Emissions Control, Myths and Realities
COST Comments: Carbon emissions policies can have a major impact relative to COST’s mission: “sustainable, cost-effective people mobility solutions for the Austin region.”
The article below from the American Enterprise Institute helps to “frame” the issue for the United States and the world, providing a more constructive basis for addressing mobility solutions.
The United States is having better luck at controlling its emissions than most other countries, without the multi-billion-dollar mandates of the Kyoto anti-global warming treaty, says Drew Thornley, author of a new report, “Energy & the Environment: Myths & Facts,” published by the Manhattan Institute.
According to the U.S. Energy Information Administration (EIA):
• Carbon-dioxide emissions from the combustion of fossil fuels increased 0.7 percent in the United States from 2000 to 2006, far below the worldwide increase of 21.6 percent.
• During the same period, emissions grew 4.9 percent in Europe, 37.6 percent in the Middle East, and 52.3 percent in Asia.

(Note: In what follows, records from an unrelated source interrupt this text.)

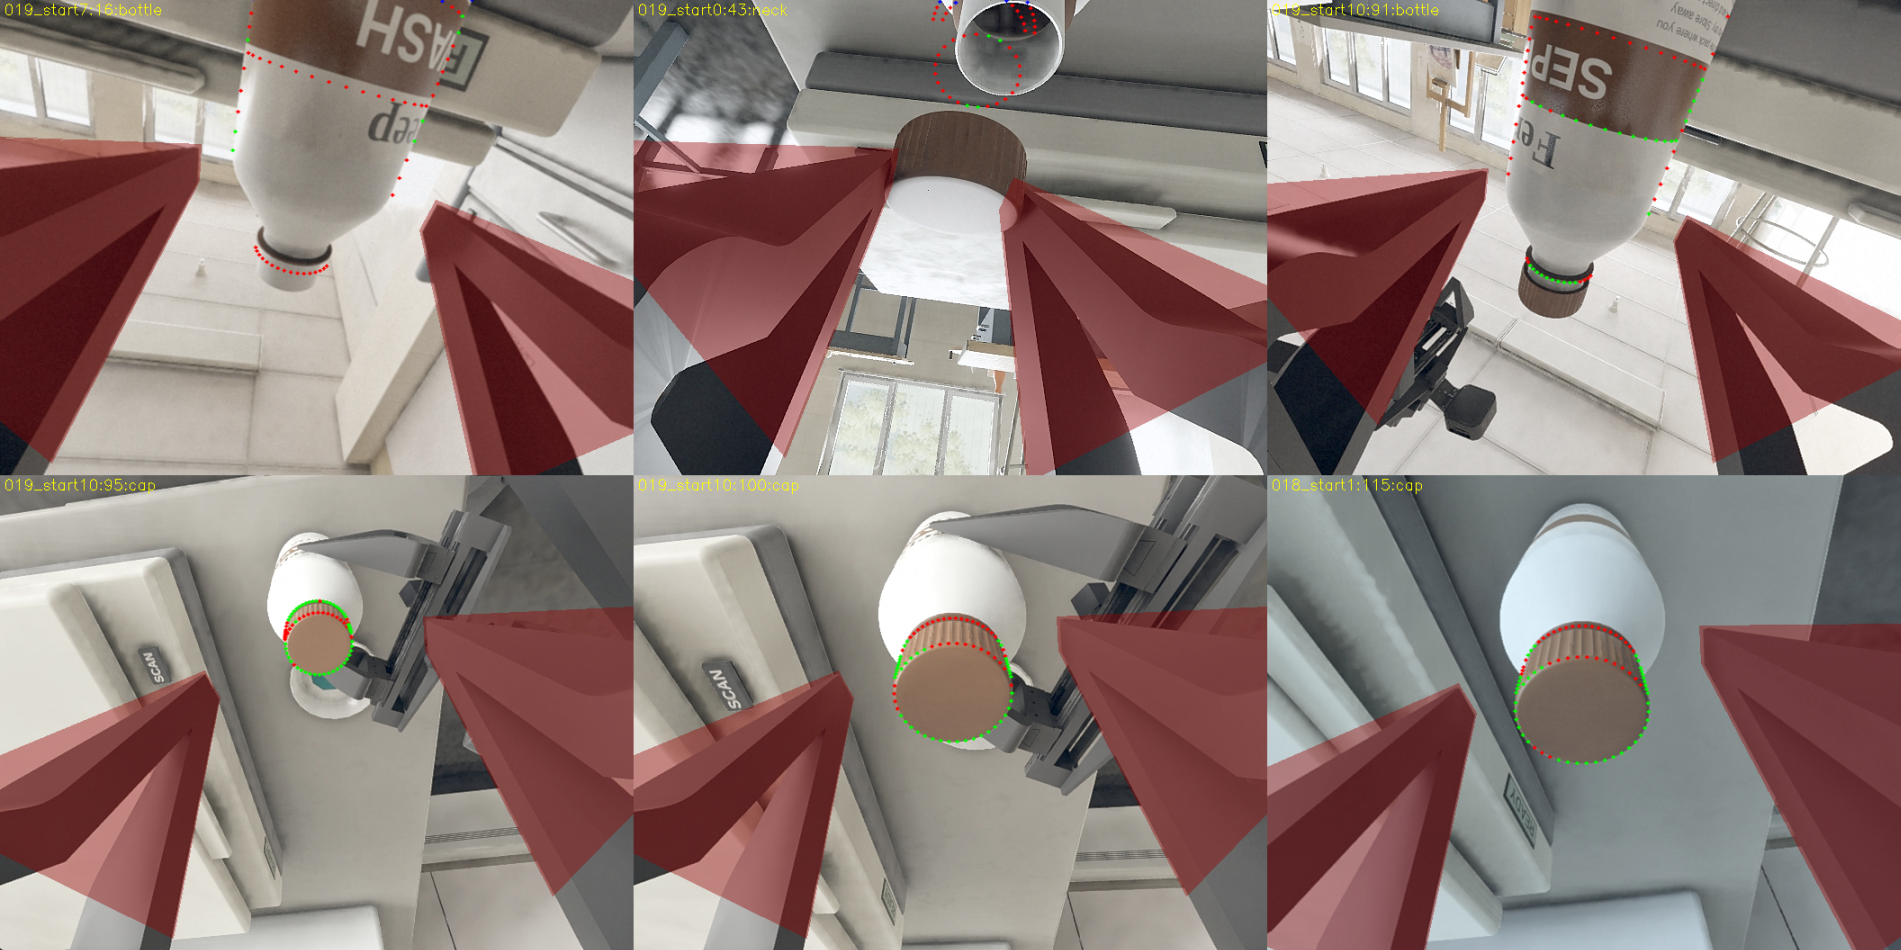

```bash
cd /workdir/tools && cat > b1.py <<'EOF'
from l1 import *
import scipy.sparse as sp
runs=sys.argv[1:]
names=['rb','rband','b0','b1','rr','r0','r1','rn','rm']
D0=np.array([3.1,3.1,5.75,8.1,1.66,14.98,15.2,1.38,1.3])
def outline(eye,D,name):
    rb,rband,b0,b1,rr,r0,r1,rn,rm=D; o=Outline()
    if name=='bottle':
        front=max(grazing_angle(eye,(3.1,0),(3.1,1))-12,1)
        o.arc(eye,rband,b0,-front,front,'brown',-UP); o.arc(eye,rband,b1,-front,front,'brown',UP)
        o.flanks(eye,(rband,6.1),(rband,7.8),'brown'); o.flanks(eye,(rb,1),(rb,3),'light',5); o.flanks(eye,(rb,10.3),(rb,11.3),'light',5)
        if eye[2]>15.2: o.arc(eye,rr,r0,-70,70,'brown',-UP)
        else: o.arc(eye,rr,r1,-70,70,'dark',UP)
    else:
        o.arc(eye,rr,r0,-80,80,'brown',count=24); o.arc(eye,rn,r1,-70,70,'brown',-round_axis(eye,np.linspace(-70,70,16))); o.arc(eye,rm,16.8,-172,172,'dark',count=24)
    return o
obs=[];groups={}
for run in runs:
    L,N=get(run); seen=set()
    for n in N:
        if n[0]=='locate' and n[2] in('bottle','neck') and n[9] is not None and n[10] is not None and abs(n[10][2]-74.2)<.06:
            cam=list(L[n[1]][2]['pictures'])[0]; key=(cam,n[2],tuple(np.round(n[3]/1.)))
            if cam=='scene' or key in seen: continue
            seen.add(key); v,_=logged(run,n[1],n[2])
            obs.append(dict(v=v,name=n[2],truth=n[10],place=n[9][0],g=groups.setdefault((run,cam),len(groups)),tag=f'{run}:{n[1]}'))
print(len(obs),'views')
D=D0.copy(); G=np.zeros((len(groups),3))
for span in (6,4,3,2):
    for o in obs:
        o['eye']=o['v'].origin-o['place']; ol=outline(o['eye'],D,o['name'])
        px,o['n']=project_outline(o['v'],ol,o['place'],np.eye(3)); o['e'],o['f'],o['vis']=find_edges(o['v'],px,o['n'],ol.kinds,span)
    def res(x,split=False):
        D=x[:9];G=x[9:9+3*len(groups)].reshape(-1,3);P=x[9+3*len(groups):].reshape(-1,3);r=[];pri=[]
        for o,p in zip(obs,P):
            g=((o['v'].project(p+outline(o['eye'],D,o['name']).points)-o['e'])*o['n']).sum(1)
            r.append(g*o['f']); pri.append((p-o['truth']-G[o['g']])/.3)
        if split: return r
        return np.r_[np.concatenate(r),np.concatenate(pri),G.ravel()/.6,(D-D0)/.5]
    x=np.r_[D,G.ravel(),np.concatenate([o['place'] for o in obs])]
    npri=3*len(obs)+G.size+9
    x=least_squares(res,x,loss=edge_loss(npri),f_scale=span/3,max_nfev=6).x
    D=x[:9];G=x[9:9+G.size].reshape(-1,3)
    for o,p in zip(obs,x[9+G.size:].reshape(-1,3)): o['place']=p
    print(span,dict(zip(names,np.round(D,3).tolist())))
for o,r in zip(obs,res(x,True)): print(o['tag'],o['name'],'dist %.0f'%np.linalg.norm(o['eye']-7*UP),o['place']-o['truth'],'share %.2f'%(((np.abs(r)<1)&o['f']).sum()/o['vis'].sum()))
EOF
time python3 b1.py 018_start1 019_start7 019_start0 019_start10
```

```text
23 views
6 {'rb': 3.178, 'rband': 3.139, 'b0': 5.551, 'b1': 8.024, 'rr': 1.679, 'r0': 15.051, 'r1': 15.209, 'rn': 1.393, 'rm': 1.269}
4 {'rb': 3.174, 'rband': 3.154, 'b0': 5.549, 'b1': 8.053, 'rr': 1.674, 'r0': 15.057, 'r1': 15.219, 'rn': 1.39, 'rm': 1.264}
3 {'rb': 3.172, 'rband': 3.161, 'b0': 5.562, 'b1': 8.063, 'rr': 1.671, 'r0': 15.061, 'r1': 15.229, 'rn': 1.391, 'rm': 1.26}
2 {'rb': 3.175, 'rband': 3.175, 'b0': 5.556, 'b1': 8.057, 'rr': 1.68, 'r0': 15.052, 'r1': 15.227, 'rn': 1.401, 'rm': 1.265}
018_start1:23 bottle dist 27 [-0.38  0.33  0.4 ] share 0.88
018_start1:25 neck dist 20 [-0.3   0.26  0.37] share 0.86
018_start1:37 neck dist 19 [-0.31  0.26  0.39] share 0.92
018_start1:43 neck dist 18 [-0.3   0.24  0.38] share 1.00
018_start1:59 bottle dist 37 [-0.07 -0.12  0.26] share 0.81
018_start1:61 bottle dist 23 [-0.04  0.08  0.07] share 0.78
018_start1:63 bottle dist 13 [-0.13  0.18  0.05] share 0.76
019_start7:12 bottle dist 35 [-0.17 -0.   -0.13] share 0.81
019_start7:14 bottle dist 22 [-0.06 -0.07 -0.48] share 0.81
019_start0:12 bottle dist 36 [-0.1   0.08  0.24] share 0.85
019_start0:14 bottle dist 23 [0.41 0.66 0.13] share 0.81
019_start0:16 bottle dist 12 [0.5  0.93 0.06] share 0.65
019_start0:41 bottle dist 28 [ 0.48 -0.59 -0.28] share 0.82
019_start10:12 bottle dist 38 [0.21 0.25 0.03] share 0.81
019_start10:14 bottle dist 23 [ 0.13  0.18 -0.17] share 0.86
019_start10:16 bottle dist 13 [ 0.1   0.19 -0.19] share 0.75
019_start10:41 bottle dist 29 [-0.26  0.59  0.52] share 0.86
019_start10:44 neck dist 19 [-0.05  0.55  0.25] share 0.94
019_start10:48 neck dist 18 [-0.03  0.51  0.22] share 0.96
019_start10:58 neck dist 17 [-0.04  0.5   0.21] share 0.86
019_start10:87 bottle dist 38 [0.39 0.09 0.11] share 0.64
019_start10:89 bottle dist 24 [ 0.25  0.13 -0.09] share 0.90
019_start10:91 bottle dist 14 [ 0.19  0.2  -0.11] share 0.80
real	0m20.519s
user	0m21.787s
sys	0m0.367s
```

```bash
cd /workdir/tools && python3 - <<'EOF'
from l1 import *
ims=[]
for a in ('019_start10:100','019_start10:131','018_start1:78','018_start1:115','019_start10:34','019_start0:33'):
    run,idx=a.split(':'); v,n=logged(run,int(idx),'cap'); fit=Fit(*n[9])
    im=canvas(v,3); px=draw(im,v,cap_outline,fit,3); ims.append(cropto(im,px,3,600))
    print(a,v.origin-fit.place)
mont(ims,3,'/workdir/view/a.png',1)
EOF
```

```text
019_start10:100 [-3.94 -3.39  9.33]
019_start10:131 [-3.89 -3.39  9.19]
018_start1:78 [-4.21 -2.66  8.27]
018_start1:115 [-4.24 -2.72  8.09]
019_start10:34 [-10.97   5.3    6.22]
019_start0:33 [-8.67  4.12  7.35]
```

• Major developing nations saw big increases; for instance, India, Malaysia and China’s emissions increased 27.7 percent, 45.8 percent and 103 percent, respectively.
In 2006, China passed the United States as the world’s biggest carbon emitter, and its lead is growing daily:
• The EIA projects that China’s energy-related emissions of carbon dioxide will exceed American emissions by almost 15 percent in 2010 and by 75 percent in 2030.
• In 1990, China and India together accounted for 13 percent of the world’s emissions; in 2005, their contribution was 23 percent; and in 2030, they are expected to account for 34 percent of the world’s emissions.
The best-known U.S. carbon-cutting legislation provides a good idea of just how costly such plans run:
• America’s Climate Security Act, also known as the Lieberman-Warner bill, called for emission reductions of 63 percent below the 2005 level by 2050 (President Obama’s much more ambitious plan is to cut emissions 83 percent below 2005 levels by 2050.).
• The Environmental Protection Agency (EPA) projected that Lieberman-Warner could, by 2050, lower gross domestic product (GDP) by up to 6.9 percent, increase average gasoline prices by $1.40 per gallon, and raise electricity prices by 26 percent. Many private economic estimates were considerably higher.
• The EPA projected that America’s Climate Security Act could, by 2050, lower GDP by up to 6.9 percent, increase average gasoline prices by $1.40 per gallon, and raise electricity prices by 26 percent.
We have a growing population with growing energy needs. The last thing we should do is implement policies that will reduce the supply of energy. We need more energy, and we need affordable energy. Adopting a carbon-cutting regime, à la Kyoto, will give us neither, says Thornley.